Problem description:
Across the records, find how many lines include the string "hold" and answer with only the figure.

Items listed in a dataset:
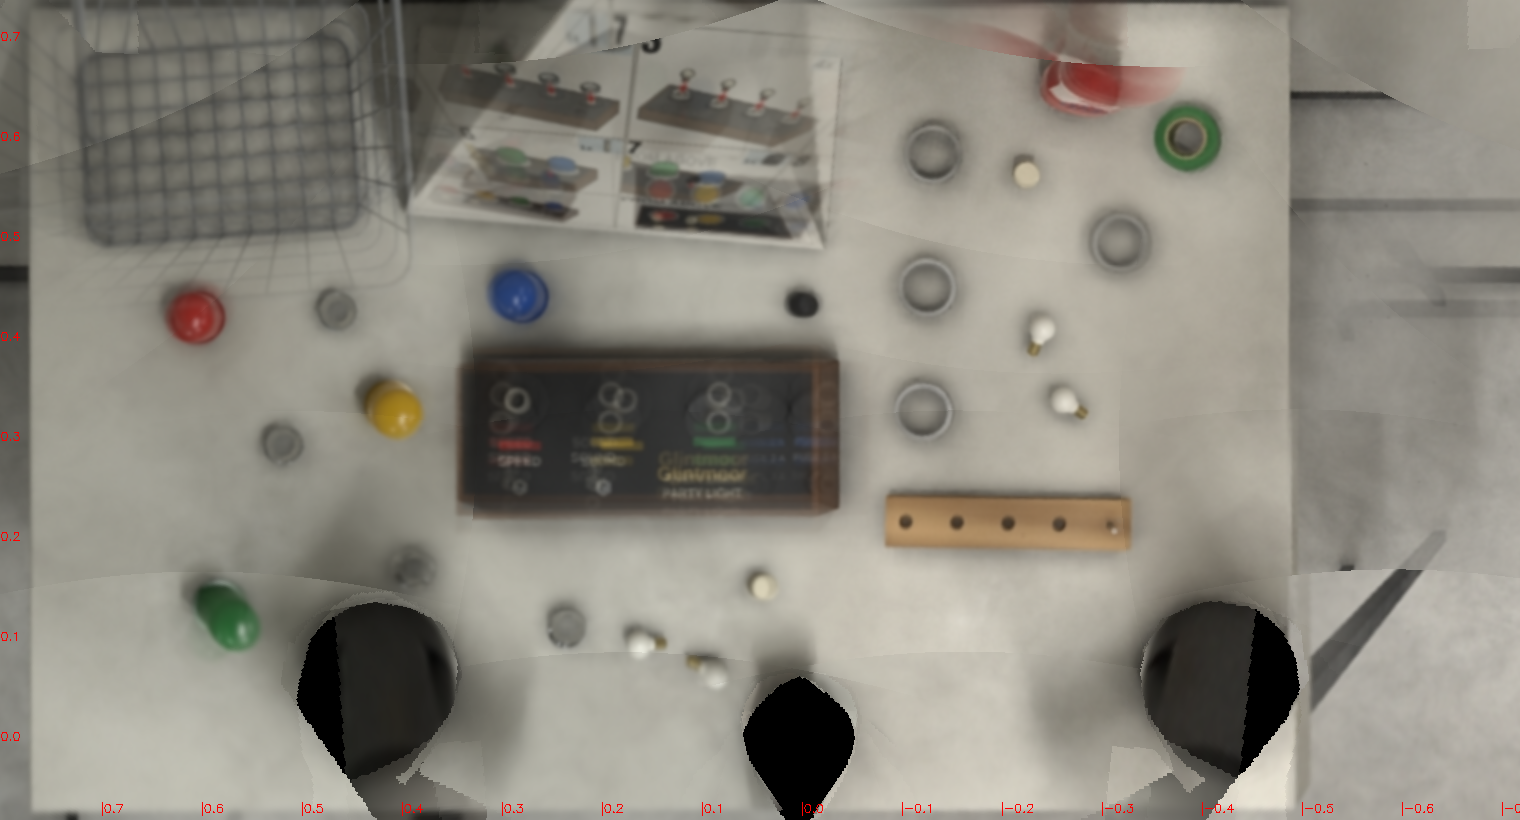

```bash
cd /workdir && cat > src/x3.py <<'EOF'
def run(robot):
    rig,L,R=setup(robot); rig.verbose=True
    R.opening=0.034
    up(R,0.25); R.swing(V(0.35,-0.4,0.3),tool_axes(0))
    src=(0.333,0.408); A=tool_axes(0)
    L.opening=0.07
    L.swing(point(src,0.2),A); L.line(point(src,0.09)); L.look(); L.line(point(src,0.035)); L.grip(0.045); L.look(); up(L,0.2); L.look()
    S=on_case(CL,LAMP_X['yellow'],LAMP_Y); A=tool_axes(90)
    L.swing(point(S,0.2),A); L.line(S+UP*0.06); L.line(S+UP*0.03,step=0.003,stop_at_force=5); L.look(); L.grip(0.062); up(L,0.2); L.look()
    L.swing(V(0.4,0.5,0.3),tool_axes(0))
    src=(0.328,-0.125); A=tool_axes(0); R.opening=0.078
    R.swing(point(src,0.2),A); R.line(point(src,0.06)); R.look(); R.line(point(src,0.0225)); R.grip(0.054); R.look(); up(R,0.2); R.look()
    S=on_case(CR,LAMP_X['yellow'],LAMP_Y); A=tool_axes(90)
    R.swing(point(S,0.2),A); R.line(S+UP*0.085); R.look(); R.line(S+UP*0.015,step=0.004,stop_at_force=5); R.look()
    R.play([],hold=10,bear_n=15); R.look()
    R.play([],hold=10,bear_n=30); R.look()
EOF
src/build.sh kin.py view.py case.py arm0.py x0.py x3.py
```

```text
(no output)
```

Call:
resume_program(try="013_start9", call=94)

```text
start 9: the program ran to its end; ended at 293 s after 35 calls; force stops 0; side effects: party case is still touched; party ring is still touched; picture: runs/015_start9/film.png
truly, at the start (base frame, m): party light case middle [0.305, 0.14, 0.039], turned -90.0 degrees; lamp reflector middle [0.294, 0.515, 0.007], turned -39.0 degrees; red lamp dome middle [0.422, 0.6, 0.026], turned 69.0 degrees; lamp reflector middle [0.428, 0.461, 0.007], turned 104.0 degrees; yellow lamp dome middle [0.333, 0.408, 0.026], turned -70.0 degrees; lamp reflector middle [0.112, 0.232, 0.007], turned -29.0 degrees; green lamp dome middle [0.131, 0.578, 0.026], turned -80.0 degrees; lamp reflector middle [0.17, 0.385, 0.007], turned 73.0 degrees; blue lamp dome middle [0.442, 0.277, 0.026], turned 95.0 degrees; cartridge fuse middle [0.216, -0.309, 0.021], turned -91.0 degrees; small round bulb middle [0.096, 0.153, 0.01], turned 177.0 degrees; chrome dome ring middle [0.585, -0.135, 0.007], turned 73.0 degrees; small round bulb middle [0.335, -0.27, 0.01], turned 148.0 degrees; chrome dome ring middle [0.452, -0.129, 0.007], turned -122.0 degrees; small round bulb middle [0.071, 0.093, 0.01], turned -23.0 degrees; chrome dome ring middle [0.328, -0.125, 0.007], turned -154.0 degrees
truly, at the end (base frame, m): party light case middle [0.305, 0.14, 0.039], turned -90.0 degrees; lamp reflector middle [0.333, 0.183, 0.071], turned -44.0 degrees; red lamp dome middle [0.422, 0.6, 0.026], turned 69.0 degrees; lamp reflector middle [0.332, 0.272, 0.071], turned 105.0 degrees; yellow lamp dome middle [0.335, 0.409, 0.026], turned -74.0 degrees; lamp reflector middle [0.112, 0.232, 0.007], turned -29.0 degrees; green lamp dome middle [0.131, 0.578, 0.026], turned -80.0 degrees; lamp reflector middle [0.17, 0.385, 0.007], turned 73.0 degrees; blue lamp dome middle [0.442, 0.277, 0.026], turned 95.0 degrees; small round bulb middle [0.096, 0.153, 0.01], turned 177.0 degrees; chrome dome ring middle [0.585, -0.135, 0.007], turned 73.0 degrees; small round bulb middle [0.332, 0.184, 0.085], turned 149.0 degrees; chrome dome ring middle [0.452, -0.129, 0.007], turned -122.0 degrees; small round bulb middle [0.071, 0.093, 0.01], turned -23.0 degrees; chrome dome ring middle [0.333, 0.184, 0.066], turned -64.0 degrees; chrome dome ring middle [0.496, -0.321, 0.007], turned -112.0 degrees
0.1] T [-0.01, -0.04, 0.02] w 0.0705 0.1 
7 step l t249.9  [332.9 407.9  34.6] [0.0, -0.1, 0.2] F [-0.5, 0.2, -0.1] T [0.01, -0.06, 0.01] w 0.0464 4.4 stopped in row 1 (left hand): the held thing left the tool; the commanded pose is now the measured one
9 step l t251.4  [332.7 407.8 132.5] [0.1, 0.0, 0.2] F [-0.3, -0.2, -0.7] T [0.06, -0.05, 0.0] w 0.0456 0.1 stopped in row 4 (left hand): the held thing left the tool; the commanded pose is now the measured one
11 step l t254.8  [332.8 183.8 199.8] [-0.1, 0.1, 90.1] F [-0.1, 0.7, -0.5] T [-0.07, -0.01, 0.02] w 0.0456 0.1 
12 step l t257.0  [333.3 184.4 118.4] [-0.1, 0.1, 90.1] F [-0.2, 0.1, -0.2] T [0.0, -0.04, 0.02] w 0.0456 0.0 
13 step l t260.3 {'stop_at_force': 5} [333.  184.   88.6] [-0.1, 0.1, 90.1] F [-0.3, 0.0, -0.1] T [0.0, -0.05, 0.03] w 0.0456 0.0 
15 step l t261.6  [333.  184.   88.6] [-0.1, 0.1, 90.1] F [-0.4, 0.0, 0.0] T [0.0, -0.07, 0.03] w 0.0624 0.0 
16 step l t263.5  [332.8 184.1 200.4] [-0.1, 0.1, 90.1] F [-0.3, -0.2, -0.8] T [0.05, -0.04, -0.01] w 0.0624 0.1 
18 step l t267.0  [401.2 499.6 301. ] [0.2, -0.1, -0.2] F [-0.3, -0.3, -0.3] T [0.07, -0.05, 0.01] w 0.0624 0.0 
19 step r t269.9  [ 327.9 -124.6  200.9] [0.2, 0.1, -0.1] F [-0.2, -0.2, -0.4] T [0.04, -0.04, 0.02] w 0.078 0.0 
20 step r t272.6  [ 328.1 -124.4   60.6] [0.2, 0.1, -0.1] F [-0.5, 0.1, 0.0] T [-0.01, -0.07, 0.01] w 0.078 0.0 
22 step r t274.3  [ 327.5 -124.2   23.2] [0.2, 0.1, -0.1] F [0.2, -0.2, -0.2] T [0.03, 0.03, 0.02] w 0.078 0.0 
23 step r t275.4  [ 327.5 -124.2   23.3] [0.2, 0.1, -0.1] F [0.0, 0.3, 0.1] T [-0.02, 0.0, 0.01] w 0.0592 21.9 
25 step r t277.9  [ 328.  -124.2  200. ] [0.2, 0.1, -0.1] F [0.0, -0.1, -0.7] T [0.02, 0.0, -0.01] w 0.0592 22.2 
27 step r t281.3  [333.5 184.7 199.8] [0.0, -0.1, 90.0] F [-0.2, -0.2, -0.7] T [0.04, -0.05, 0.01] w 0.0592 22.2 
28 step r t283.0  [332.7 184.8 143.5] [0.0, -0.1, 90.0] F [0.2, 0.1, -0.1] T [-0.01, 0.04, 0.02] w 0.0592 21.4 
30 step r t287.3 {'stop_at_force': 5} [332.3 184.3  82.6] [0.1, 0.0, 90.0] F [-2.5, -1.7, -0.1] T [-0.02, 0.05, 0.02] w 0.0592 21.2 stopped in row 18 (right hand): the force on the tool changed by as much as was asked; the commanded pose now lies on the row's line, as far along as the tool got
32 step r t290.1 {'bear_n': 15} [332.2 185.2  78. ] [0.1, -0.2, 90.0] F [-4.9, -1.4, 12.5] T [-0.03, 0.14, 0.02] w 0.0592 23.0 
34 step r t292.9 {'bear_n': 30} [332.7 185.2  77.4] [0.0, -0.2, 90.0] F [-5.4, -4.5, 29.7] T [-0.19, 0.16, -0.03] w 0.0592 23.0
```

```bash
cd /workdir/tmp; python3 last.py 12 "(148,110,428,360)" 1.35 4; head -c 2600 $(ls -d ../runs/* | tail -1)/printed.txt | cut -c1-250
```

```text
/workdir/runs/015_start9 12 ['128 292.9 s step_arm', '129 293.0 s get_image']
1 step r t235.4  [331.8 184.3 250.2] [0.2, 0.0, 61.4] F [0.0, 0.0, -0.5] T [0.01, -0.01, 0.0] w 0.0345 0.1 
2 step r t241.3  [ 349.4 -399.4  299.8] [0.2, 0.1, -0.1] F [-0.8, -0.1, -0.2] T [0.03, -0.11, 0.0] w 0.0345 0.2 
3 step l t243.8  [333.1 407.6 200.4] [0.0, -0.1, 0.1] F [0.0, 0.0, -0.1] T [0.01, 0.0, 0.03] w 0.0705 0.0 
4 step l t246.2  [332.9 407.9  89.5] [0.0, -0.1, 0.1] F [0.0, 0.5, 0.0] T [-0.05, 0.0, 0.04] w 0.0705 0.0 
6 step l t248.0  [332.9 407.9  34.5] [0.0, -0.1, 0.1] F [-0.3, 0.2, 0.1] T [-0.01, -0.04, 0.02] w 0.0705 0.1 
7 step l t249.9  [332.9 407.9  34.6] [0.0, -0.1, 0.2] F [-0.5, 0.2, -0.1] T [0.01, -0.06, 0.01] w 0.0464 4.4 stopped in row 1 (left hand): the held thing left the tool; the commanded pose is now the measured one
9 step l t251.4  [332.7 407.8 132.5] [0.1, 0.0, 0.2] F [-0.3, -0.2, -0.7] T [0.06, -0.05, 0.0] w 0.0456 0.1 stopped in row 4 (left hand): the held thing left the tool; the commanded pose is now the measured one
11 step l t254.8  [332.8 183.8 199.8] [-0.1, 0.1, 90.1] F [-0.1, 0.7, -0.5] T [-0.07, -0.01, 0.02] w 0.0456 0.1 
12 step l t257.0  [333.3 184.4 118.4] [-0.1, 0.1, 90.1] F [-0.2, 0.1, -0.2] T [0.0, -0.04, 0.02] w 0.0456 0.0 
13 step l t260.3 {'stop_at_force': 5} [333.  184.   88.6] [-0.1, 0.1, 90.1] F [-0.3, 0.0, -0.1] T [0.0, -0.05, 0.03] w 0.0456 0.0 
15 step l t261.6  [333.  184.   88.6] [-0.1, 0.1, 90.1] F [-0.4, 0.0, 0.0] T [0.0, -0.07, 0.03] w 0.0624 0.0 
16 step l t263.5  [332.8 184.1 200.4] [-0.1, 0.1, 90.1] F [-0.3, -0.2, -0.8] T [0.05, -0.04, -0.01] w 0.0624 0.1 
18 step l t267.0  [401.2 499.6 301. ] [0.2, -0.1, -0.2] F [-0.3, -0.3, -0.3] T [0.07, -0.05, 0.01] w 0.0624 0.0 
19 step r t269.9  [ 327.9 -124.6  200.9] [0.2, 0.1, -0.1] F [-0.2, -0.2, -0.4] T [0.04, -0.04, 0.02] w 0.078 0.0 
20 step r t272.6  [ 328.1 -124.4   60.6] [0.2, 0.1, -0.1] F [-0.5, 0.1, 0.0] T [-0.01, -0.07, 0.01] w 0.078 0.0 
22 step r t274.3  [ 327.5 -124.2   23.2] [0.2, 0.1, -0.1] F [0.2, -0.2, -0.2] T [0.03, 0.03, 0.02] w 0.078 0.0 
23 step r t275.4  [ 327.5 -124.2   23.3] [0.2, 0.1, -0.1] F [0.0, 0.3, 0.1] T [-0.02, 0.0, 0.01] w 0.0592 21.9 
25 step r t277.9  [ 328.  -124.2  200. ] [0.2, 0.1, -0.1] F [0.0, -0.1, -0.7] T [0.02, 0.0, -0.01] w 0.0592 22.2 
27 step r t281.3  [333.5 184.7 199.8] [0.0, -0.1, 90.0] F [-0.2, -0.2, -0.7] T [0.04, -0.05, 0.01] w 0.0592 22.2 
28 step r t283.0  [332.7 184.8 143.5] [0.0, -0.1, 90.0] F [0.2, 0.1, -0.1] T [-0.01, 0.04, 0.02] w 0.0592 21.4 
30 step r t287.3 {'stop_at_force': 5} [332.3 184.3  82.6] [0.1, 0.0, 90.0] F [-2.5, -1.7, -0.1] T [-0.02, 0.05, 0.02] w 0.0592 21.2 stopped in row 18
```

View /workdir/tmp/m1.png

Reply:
2